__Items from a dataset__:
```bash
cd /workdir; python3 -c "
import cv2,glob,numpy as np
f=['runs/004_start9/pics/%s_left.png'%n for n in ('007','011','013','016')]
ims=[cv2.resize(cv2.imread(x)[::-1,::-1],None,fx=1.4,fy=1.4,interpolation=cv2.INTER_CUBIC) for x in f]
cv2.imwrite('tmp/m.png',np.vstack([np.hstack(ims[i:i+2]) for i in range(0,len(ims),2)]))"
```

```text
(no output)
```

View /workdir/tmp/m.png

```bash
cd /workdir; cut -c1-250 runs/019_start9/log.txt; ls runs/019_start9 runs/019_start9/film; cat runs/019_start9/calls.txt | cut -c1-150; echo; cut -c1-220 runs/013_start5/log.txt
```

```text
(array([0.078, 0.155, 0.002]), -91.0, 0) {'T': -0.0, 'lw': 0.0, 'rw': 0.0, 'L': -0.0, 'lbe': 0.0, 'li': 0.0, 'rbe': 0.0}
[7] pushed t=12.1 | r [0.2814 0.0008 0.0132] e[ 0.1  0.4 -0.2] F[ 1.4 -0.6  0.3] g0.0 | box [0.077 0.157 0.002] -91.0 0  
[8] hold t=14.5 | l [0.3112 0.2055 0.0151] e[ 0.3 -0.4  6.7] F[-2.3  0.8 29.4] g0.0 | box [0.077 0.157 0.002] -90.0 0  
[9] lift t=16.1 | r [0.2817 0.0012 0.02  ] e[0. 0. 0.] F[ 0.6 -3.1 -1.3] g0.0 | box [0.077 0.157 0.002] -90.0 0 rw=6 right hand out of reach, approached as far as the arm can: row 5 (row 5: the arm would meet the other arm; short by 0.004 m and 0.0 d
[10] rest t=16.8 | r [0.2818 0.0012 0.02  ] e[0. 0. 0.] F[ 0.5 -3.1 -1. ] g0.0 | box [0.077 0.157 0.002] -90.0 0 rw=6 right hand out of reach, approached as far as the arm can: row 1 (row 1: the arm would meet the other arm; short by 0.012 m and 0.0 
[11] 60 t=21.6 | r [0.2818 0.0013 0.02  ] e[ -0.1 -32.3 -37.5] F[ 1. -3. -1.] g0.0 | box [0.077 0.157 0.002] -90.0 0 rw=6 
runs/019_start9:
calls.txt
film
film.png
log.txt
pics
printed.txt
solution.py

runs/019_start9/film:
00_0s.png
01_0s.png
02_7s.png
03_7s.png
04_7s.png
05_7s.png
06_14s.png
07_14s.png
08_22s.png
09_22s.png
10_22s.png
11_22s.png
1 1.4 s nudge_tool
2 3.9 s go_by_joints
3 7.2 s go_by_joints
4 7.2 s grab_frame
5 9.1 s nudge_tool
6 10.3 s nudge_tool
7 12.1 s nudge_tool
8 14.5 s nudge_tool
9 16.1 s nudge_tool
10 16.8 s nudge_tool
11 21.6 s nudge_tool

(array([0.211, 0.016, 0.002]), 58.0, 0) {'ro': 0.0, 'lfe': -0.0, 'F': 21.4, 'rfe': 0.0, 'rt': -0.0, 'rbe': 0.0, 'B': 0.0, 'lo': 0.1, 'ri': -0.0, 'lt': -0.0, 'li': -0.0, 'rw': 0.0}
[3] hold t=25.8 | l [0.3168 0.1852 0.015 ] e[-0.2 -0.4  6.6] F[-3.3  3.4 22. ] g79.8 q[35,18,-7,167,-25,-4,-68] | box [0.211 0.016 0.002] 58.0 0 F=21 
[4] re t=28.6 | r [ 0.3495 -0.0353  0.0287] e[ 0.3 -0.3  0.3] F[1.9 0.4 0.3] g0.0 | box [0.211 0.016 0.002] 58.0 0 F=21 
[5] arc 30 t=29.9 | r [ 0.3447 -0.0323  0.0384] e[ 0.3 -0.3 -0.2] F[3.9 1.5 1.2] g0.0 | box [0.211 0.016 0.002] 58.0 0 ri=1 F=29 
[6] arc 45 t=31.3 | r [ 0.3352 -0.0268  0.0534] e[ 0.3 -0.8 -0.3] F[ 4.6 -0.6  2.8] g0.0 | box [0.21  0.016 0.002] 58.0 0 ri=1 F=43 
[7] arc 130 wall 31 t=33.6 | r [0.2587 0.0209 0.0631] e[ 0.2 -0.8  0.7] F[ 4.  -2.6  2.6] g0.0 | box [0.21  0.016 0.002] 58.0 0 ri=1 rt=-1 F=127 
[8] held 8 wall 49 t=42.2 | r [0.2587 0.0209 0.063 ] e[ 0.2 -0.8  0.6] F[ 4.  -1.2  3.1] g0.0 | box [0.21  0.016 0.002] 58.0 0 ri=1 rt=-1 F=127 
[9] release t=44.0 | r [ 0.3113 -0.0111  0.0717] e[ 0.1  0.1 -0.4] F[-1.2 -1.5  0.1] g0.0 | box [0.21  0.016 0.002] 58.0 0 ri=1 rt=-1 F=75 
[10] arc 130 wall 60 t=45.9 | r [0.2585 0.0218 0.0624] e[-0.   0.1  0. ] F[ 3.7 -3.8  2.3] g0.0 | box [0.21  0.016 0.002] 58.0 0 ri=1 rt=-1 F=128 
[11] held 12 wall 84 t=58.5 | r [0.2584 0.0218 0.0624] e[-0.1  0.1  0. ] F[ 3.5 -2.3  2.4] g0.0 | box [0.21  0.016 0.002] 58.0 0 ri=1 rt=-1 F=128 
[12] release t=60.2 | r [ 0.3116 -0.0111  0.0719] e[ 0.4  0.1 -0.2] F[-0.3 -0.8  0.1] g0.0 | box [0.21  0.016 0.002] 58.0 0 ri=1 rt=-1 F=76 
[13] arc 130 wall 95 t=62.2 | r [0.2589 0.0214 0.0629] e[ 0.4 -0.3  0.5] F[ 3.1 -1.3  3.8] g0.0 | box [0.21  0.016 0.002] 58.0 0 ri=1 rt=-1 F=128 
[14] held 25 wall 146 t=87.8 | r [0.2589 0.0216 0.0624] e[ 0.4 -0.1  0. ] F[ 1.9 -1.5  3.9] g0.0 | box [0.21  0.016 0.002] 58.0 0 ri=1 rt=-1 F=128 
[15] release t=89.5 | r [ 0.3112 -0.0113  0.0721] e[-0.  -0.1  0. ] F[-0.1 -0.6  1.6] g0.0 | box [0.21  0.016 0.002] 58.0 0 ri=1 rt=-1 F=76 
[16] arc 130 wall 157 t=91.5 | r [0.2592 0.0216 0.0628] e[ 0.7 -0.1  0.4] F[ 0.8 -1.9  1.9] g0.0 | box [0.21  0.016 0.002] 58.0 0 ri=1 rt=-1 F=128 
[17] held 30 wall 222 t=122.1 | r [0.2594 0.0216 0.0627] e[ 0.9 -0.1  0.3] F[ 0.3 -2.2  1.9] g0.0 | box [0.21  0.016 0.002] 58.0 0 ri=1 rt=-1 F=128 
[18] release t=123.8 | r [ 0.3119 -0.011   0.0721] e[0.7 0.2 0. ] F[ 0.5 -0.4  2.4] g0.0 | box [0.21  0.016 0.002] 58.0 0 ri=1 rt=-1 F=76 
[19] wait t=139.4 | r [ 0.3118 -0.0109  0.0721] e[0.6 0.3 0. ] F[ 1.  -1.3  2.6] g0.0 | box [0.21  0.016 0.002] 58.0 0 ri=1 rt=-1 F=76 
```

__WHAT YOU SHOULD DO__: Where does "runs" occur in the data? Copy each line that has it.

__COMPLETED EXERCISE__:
f=['runs/004_start9/pics/%s_left.png'%n for n in ('007','011','013','016')]
cd /workdir; cut -c1-250 runs/019_start9/log.txt; ls runs/019_start9 runs/019_start9/film; cat runs/019_start9/calls.txt | cut -c1-150; echo; cut -c1-220 runs/013_start5/log.txt
runs/019_start9:
runs/019_start9/film:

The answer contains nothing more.